This was an attempt to construct the rhythm of life, taking into account its inevitable evolutionary mutations. The mosaic of life was multifaceted, its murals of many levels. Spring and autumn were beautiful, but each gave way to summer and winter, which had their own compensations. The day could be resplendent, but it was inevitably followed by night, and if the night was unhappy, it would as surely be followed by dawn. Orgasms, however ecstatic, could not be stretched forever. The sexual urge, however legitimate, could not be sustained in permanence. The body, however beautiful, could not remain untainted by the vicissitudes of age. And desire and passion, however intense, could not forever retain the same efficacy of expression and fulfillment.
Krishna left Vrindavan to demonstrate this verity. In doing so he demonstrated too the essential nature of his own being. His involvement in Vrindavan was but an enactment of his leela. He was a participant in the rasa and in the escapades on the banks of the Yamuna with Radha and the gopis, but this participation was inherently transcendent. He was involved but it did not involve him. He was a yogi, above the joys of attachment and the sorrows of separation. Vrindavan may have been possessed by him, but he could never be possessed by Vrindavan. His rasa leelas may have proceeded for nights on end, but at another level, he was the eternal celibate, untainted by his actions, and above its consequences.
The plight of the gopis was different. Their attachment to Krishna was real. The joy they derived in the rasa was overwhelming. Their horizons were limited to Krishna and the groves of Vrindavan and the sandy banks of the Yamuna. It was essential, therefore, that they learnt to give to their desires a form and content which went beyond the physical. Krishna’s presence in Vrindavan had given sanctity to the joys of the flesh. His absence from it was meant to convey the limitations of the joys of the flesh, if pursued in isolation. Unconstrained joy was the essence of divinity. Sex was an aspect of that divine joy, but not the whole of it. The enlightened life was a balance of several goals, each rewarding only in a wholesome linkage with the other. Having revelled in the rasa, Krishna’s purpose was to teach, through viraha, the possibility of achieving the same intensity of union without physical stimulus. In doing so, he was not denying the role of the senses but merely asserting that in conjunction with the pleasure of the senses, there could be pursued, as the next stage, an equally valid and certainly more autonomous (that is, less dependent on external stimuli) path to fulfilment and joy.

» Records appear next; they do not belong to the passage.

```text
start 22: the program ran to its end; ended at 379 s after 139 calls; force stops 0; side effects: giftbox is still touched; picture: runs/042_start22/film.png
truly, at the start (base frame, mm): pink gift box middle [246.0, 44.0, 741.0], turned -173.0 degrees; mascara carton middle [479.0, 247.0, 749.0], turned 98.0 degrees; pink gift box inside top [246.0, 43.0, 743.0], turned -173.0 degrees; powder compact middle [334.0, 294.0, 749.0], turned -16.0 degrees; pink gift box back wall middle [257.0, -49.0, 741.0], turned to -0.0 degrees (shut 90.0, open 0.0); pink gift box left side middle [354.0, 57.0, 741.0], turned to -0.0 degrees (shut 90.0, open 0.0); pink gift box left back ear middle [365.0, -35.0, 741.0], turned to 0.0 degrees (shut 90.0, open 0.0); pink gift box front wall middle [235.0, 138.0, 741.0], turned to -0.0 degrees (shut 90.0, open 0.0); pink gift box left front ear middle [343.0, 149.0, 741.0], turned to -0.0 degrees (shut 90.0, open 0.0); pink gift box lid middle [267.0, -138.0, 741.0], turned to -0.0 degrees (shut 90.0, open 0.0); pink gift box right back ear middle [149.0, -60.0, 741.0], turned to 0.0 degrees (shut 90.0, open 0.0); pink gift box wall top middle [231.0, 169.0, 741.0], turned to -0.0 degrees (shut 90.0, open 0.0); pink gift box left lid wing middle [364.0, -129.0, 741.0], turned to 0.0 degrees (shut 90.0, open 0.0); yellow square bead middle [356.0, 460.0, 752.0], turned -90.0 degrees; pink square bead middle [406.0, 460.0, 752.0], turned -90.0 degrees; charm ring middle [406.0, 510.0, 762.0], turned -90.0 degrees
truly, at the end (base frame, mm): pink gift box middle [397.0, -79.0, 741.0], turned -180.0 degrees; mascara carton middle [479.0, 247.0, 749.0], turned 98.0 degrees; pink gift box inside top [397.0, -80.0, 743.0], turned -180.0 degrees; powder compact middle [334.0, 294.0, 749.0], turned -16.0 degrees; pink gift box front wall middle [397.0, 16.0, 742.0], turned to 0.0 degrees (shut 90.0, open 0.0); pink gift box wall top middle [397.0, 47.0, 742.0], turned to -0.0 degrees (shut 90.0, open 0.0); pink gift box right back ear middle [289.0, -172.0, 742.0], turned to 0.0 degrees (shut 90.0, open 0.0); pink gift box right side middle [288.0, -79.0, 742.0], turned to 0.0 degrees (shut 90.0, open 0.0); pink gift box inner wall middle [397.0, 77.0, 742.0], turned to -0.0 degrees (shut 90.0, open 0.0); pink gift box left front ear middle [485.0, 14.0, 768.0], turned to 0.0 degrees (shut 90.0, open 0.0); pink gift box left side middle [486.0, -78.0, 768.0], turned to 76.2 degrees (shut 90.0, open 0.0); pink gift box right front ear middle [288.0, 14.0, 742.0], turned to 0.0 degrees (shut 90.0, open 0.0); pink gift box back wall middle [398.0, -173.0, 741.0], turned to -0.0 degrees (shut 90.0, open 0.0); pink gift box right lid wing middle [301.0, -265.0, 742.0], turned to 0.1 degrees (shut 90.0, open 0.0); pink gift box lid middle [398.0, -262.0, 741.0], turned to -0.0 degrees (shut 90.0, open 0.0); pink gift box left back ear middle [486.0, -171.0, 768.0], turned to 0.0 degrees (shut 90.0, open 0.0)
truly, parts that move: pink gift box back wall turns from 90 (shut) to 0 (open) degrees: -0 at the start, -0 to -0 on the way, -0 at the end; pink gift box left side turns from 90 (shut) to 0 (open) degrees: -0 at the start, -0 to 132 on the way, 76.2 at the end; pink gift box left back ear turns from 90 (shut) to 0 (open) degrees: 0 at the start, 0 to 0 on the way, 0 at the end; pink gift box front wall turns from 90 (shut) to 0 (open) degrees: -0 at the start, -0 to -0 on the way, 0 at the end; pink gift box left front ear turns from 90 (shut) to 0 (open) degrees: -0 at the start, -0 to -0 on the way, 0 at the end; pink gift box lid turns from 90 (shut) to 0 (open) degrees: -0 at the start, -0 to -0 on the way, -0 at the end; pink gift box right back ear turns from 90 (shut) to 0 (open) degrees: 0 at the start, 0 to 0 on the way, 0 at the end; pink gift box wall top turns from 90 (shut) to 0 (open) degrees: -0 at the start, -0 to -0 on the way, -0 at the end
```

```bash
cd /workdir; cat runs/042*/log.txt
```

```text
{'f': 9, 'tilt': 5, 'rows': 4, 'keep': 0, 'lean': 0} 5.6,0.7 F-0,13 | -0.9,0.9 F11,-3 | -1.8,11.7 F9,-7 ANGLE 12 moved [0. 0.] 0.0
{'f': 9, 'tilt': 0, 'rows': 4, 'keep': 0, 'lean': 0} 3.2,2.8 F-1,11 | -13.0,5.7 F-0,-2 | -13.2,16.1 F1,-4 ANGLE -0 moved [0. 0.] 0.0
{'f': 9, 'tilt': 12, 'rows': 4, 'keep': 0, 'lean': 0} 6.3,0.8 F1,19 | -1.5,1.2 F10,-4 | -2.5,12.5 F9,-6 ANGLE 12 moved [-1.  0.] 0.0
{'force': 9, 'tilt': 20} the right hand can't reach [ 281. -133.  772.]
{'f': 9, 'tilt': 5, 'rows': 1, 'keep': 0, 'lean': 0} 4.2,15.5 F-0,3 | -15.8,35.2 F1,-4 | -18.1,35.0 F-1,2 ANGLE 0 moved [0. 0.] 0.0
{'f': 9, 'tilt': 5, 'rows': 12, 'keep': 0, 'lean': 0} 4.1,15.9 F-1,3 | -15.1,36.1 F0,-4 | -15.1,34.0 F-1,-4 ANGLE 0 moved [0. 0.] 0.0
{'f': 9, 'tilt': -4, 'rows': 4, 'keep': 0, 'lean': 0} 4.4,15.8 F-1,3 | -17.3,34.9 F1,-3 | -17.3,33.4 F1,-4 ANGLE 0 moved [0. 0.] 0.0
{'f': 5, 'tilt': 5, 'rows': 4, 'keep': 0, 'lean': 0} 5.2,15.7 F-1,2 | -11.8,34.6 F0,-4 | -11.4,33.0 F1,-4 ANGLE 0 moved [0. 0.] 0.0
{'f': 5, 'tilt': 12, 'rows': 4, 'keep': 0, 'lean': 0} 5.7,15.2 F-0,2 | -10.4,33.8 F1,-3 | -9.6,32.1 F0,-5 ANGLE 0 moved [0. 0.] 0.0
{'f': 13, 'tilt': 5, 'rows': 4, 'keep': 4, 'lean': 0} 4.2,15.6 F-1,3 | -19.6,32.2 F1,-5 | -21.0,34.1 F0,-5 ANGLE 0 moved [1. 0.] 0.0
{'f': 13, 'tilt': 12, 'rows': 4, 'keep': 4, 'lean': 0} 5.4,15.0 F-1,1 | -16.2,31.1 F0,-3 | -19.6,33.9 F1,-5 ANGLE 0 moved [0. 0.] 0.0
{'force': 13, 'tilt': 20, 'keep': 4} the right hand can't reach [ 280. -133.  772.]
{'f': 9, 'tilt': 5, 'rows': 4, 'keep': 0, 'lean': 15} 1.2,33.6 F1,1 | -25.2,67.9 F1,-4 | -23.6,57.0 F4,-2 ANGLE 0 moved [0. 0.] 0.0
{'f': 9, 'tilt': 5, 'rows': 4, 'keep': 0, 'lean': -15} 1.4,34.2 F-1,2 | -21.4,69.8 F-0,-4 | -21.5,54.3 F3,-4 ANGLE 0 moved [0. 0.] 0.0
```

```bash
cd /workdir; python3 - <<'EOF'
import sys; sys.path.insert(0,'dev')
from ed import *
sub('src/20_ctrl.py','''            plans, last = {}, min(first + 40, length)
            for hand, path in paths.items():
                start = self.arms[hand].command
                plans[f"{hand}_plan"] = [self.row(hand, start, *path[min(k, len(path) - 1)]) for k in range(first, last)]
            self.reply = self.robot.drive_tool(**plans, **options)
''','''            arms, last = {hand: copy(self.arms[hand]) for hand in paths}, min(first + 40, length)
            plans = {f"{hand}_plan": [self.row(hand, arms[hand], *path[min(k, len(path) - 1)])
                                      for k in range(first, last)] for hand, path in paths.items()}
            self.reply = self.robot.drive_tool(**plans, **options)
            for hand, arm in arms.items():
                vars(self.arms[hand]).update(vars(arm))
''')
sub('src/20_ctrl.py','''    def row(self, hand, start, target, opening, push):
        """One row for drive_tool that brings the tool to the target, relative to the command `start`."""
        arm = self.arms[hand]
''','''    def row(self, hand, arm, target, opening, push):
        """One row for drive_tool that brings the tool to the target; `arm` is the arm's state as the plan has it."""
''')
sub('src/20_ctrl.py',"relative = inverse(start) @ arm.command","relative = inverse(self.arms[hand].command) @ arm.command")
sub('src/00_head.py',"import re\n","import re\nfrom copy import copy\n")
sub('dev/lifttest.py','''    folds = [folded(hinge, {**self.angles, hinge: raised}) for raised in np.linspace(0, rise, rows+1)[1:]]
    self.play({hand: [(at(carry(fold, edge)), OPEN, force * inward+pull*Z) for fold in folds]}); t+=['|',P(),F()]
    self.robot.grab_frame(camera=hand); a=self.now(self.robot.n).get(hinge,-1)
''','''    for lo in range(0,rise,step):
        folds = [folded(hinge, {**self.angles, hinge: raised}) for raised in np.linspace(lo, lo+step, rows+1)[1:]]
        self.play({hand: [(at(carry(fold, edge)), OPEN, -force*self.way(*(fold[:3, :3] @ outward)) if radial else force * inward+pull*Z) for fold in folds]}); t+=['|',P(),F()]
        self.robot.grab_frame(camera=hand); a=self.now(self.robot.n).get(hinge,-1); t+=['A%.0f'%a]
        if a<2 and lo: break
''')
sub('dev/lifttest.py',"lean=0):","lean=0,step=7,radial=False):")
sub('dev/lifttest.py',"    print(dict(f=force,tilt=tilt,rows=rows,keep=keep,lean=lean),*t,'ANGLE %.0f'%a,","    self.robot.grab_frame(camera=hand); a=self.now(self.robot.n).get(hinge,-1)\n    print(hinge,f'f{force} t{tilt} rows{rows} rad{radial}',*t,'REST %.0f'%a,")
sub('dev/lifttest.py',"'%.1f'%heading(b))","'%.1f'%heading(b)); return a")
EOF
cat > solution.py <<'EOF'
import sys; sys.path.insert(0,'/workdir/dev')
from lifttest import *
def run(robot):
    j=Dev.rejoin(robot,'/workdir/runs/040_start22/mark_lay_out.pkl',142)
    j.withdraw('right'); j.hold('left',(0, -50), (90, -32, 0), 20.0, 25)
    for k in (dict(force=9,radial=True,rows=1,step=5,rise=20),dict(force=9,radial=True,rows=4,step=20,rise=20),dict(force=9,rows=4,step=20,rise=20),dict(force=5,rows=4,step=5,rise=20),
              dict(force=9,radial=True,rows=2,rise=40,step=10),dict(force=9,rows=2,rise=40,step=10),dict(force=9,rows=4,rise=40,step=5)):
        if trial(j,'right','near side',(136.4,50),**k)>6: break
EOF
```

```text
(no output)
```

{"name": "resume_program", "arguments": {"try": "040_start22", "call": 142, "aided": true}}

In the Bhagavata, Krishna explained the process to the gopis in the following way:
As for me, even when love is showered on me, sometimes I do not return it. The reason is because I want them to love me more: to become more devoted to me: to think of me and only me: to become my bhaktas. Take, for instance, a very poor man who has found wealth suddenly. If, after having it with him he loses it, his pain will be more than when he was poor, and his thoughts will be more intense about wealth: wealth which he had found only to lose it: Even so, I vanished from your sight because I wanted to know how dear I am to you and how indispensable. Your devotion to me has become more now when you went through the agony of losing me . . .
The essential logic was simple: First I give; then I take it away; then you miss what I gave; then the contemplation of what you had enables you to have without having.
The focused intensity of vision that viraha could produce was the subject of study of both erotic and rhetorical texts in India. The gopis deprived of Krishna’s physical presence went through an identified phase of emotional and physical trauma. There was loss of sleep (nidrachcheda), loss of weight (tanuta), an aversion to any object not relating to the beloved (visayebhyo vyavritti), an unconcern for shame and modesty (lajja pranasa), delirium (unmaada) and fainting or a feeling of senselessness (murchcha). There were other symptoms: longing (abhilasha), anxiety (chinta), remembrance (smarana), telling the qualities of the beloved (gunakirtana), agitation and fear(udvega), delirium and senseless chatter (pratapa), seeing all things as consisting of the beloved (tan-maya), sickness and fever (vyadhi, jvara), stupor or stiffness (jadata), languor and displeasure (arati), and so forth’.